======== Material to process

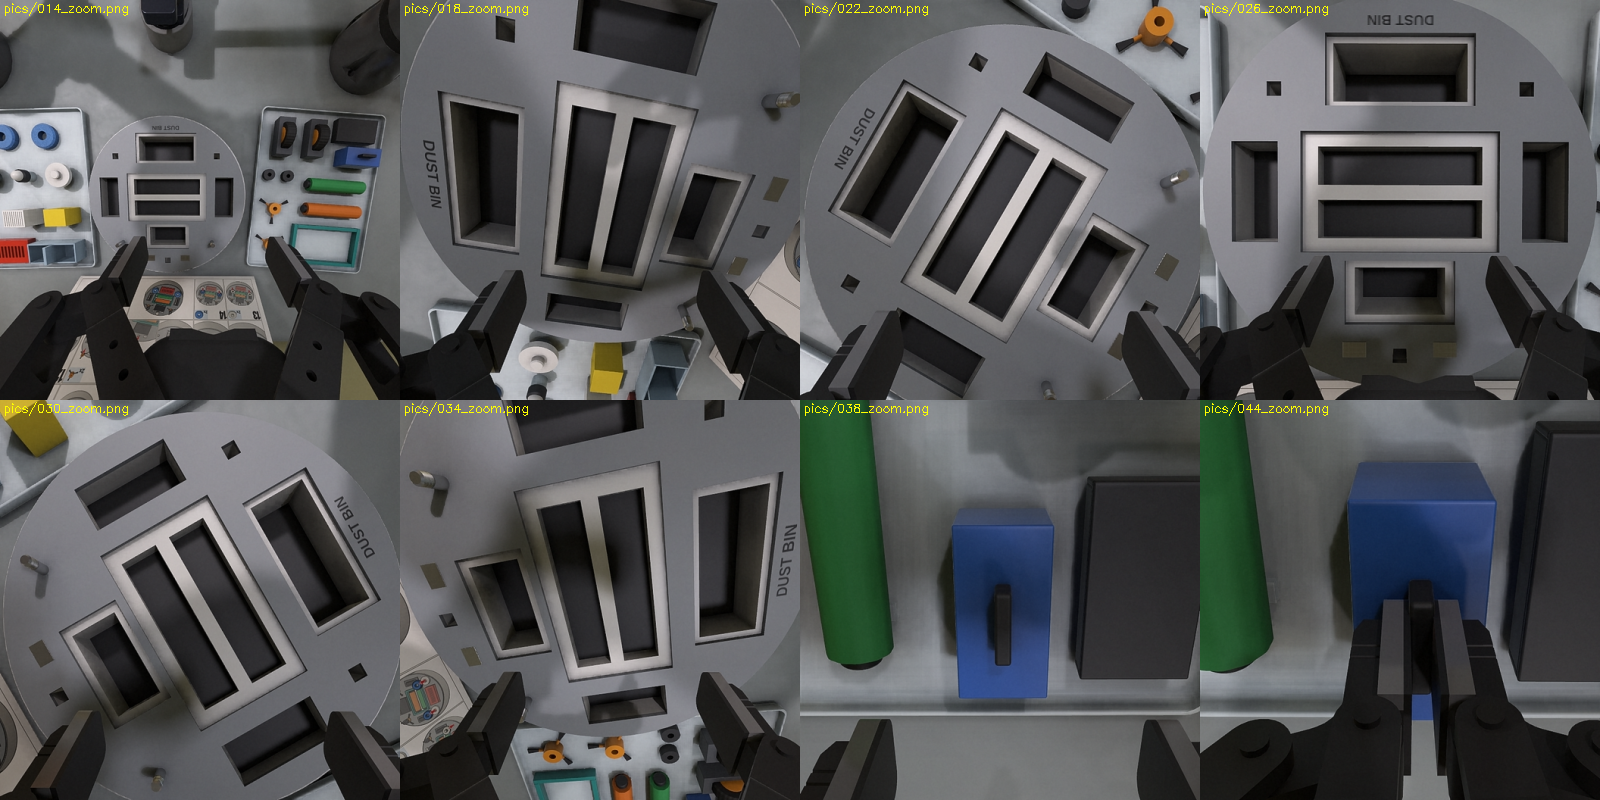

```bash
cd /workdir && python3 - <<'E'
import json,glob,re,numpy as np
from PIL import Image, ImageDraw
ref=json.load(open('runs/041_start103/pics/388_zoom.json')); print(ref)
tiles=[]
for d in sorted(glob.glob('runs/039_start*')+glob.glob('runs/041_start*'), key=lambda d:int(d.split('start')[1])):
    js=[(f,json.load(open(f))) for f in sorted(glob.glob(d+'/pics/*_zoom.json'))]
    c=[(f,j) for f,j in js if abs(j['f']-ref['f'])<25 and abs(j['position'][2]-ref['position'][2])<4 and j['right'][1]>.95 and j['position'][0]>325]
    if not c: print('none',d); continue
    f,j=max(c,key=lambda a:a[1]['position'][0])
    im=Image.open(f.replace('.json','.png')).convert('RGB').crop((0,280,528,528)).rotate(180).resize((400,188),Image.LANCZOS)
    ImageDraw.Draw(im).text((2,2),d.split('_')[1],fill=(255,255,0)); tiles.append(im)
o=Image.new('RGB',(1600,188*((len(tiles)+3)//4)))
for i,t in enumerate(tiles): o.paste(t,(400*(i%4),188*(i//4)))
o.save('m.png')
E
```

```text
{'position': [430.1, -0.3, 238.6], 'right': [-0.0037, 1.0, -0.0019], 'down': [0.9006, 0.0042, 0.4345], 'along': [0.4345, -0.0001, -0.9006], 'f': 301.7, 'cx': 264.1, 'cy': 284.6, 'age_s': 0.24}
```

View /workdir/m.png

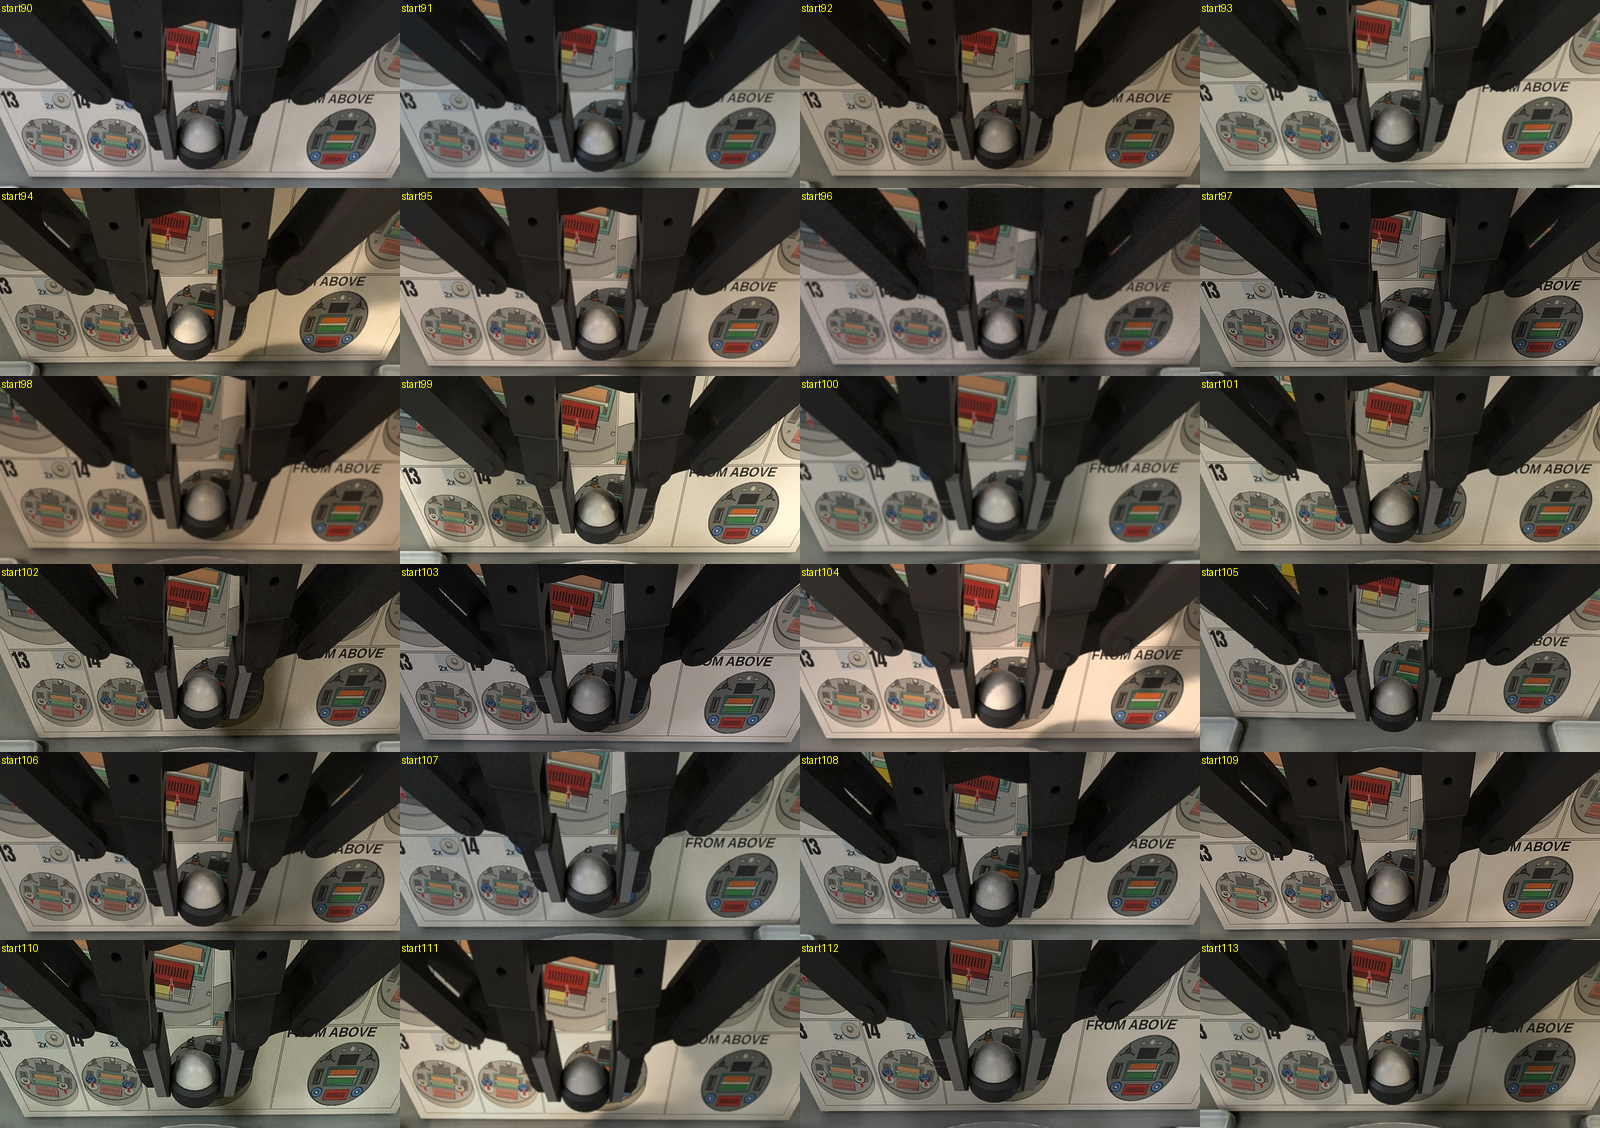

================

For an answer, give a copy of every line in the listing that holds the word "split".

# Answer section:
for d in sorted(glob.glob('runs/039_start*')+glob.glob('runs/041_start*'), key=lambda d:int(d.split('start')[1])):
    ImageDraw.Draw(im).text((2,2),d.split('_')[1],fill=(255,255,0)); tiles.append(im)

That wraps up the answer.